Question

I created a relatively small dynamic banner rotation script with icons at the bottom for bringing a particular banner into focus. Firing a mouseenter over a banner pauses the show, but sometimes when I mouseout from my banner, the delay for certain banners gets shortened. I'd even understand if it just happened once, but the delay is then set for that shorter amount of time every time the banner comes back around in the rotation, and often the shortening happens in one other place in the list of banners, as well. Sometimes this can be corrected by an as yet undetermined set of actions. I'm starting to suspect that my logic is catching the loop in the middle somewhere and so the process branches out, runs two loops, which appear to speed up the calling of the showNextBanner function. Not sure how to solve this. I've put in tests to see if it's currently in play mode, to no avail.

I include what I think are the relevant parts of the code below.

        var firstRun = true;
        var play = true;
        var current = 0;

        var banners = $$( '.banner' ); 
        banners.invoke( 'hide' );
        var images = $$( '.image' );
        var icons = $$( '.icon' );
        //dynamically clones an initial icon to match the number of banners
        initIcons();

        banners.invoke( 'observe', 'mouseenter', function( field ) {
            play = false;
        });

        banners.invoke( 'observe', 'mouseleave', function( field ) {
            if( !play ) {
                play = true;
                showNextBanner().delay(3);
            }
        });

        icons.invoke( 'observe', 'click', function( field ) {
                play = false;
                hideBanner( current );
                showBanner( findObj( icons, field.findElement()));
        });


        showNextBanner().delay(3); 


        function hideBanner( which ) {
            icons[ which ].src = blankIconSRC;
            banners[ which ].hide();
        }


        function showBanner( which ) {
            icons[ which ].src = selectedIconSRC;
            banners[ which ].show();
            current = which;
        }


        // loops the hiding and showing of icons 
        // (mouseenter sets play to false)
        function showNextBanner() {
            if( play ) {
                if( !firstRun ) {
                    if( ++current == banners.length ) current = 0;    
                    var previous = 0;
                    ( current == 0 )? previous = banners.length - 1: previous = current - 1;
                    hideBanner( previous );
                } else {
                    icons[0].src = selectedIconSRC;
                    firstRun = false;
                }
                showBanner( current );
                showNextBanner.delay(3);
            }
        }
    }());

After all that, the client wants a jQuery solution so he can have a slide-in effect not available via scriptaculous. So all that work is down the drain. The good news is that I can just use jCarousel, probably, and tweak the stylesheet. Thanks for the help!

Was it helpful?

Solution

I suspect what is happening is that you've got multiple .delay calls stacking up. So you've got one with less than 3 seconds remaining and showNextBanner is called again, setting another delay timer.

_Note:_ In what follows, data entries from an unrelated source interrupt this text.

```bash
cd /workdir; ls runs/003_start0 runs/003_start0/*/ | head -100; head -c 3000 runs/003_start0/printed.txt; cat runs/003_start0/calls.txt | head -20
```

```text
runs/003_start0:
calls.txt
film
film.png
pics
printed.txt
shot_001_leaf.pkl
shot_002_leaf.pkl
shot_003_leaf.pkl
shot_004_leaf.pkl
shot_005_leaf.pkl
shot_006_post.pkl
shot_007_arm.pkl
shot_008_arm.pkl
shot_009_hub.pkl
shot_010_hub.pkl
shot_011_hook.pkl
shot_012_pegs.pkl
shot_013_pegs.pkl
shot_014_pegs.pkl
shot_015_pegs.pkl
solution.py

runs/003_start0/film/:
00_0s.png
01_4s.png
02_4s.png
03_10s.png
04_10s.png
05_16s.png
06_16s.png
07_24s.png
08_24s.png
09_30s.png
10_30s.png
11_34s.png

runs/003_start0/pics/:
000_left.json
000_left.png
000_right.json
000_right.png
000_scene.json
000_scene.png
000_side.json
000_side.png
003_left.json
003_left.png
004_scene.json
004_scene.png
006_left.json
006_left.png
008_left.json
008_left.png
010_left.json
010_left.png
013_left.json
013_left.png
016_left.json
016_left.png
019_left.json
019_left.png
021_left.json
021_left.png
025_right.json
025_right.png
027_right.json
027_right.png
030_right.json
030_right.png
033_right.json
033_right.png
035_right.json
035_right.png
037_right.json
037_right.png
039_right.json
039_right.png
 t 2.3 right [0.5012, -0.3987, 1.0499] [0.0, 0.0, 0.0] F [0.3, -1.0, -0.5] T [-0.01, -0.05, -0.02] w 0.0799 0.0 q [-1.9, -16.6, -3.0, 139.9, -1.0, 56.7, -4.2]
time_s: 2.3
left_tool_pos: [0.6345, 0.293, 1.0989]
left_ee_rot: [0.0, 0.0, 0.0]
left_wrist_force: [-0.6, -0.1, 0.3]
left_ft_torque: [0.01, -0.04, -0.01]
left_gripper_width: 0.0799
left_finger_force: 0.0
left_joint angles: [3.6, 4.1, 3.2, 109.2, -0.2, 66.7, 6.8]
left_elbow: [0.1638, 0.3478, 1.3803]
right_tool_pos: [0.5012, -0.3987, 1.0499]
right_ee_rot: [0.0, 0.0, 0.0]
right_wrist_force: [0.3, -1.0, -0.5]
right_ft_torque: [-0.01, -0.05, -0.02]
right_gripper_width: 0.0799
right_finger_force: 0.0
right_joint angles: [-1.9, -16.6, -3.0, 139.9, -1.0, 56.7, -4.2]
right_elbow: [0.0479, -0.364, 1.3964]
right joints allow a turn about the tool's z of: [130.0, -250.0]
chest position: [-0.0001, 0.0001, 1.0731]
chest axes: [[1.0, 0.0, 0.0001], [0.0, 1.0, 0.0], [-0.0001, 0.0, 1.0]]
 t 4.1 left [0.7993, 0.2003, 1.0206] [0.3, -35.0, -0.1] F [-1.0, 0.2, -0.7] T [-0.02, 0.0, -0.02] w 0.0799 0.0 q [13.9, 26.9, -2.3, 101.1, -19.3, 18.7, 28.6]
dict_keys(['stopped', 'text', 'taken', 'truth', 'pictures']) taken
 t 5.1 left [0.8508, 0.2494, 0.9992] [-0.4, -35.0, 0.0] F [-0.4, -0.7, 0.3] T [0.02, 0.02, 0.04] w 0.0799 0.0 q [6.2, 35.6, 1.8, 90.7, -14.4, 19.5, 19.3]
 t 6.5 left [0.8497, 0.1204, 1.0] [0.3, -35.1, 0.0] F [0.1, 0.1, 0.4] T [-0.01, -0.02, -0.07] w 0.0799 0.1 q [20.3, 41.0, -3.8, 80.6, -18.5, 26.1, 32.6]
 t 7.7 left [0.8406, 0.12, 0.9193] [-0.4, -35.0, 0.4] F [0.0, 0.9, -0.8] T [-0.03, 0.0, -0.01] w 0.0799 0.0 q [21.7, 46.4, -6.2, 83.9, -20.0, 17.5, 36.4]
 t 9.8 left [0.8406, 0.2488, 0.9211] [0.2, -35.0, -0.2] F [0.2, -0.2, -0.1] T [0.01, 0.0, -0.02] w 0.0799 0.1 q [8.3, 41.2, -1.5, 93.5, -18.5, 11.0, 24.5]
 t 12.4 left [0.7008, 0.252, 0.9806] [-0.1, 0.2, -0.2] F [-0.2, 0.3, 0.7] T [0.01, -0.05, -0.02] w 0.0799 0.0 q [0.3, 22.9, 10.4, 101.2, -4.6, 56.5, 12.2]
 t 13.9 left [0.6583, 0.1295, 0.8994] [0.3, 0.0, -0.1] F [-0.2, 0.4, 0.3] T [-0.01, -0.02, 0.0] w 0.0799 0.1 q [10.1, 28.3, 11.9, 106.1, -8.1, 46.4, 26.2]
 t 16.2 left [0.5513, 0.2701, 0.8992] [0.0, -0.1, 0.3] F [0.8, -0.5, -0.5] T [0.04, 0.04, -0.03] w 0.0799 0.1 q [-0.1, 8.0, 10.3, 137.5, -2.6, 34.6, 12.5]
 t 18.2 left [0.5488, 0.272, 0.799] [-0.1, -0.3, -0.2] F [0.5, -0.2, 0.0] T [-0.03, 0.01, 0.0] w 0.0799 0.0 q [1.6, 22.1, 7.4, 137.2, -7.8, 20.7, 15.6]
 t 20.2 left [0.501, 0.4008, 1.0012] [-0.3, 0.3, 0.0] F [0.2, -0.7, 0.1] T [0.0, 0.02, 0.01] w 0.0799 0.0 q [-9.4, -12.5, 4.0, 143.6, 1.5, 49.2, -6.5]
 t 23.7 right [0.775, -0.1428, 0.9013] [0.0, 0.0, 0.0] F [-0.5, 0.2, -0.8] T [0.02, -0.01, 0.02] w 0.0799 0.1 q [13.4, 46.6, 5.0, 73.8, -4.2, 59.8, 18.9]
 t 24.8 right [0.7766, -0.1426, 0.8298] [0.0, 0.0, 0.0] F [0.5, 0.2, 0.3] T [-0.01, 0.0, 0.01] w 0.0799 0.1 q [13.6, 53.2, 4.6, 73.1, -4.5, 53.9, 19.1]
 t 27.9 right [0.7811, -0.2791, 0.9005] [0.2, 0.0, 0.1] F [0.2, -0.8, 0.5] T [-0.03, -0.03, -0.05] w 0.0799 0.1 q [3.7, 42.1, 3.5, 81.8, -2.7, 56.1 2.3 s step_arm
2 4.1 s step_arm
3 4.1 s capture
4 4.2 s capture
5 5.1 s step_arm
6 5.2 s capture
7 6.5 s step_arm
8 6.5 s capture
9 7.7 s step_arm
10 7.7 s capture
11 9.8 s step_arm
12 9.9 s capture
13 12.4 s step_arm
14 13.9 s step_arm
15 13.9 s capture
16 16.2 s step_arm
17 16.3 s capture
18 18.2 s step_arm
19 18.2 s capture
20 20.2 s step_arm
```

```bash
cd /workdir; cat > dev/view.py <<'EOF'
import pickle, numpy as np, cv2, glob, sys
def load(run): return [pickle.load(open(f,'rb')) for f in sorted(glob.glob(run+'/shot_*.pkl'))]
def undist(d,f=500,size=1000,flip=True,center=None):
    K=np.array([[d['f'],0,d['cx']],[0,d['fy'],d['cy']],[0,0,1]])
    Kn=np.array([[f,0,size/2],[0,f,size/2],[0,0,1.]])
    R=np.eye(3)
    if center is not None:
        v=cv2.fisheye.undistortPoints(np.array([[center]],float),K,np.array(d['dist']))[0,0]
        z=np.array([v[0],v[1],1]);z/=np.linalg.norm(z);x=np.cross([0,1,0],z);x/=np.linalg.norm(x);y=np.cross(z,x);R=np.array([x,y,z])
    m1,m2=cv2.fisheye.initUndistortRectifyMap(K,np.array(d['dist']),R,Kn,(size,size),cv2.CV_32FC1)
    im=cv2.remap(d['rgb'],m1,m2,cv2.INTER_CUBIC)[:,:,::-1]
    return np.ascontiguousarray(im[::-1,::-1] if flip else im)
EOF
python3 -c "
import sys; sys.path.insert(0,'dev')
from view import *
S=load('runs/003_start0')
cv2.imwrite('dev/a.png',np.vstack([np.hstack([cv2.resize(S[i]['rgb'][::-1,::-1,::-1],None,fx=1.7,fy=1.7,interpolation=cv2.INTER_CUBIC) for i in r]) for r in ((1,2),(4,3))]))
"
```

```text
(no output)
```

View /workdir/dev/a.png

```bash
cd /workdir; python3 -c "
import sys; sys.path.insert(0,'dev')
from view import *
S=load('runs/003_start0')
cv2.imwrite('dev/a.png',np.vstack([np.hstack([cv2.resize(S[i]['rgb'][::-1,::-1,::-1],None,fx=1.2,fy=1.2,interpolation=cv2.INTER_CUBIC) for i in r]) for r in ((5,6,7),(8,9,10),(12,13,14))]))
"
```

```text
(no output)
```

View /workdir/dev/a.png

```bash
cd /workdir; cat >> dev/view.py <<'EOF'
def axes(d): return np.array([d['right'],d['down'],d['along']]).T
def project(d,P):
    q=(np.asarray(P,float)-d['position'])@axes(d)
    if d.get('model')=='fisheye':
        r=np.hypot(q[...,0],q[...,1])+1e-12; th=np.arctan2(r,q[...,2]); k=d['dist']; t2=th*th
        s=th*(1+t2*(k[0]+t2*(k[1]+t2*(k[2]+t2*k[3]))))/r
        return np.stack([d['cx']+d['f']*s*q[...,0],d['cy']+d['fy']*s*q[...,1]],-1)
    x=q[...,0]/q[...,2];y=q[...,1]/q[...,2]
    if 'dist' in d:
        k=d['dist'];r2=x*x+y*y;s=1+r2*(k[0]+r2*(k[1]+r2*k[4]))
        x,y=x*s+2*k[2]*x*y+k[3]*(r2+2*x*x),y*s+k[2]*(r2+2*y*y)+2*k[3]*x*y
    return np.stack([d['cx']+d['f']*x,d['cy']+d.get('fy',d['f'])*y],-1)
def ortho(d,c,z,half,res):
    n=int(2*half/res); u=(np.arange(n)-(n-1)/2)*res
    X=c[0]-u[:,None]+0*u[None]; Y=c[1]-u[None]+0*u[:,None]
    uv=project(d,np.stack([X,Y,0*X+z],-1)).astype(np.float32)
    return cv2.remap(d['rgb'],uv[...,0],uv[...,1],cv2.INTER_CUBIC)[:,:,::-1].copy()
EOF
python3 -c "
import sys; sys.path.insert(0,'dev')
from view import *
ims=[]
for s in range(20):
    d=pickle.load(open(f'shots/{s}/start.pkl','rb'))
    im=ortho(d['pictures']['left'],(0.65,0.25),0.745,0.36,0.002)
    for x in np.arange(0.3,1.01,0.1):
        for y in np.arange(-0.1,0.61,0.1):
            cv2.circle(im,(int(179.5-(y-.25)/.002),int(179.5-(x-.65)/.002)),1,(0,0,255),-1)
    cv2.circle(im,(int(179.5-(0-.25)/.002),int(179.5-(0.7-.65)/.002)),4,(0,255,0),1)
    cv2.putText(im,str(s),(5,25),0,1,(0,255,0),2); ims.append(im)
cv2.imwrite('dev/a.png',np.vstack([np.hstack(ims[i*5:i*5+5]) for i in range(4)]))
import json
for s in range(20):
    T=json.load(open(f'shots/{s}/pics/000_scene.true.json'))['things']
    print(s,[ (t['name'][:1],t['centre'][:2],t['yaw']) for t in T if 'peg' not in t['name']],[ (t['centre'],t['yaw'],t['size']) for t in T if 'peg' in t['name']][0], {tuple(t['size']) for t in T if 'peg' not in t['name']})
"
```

As I read the docs, it appears .delay is intended to put gaps in the jquery event pipeline, rather than actually delay function calls. You may benefit from switching to calling setTimeout instead of delay, so that you get a handle to the timeout, which you can then cancel before setting a new timeout (or cancel if play is set to false, then reset when play is true again) This is mentioned in the JQuery docs for .delay

OTHER TIPS

My guess is that since you don't "cancel" the delay()'ed function, they hang around for too long, but they don't do anything when they fire, because play is false. But once play is true again, the all start having an effect again.

You can save the returned value for delay() and cancel the timer by using clearTimeout() with the value.

However, I'd also suggest that you use a single container for all the banners (and maybe put the the icons in there too), and set the mouseenter/mouseleave events on that, rather than on individual banners. Then there's just a single element that'll start/stop the banner rotation. If you also split everything up in specific functions that play and stop the rotation, and one to show a specific banner, you can possibly get a cleaner code structure.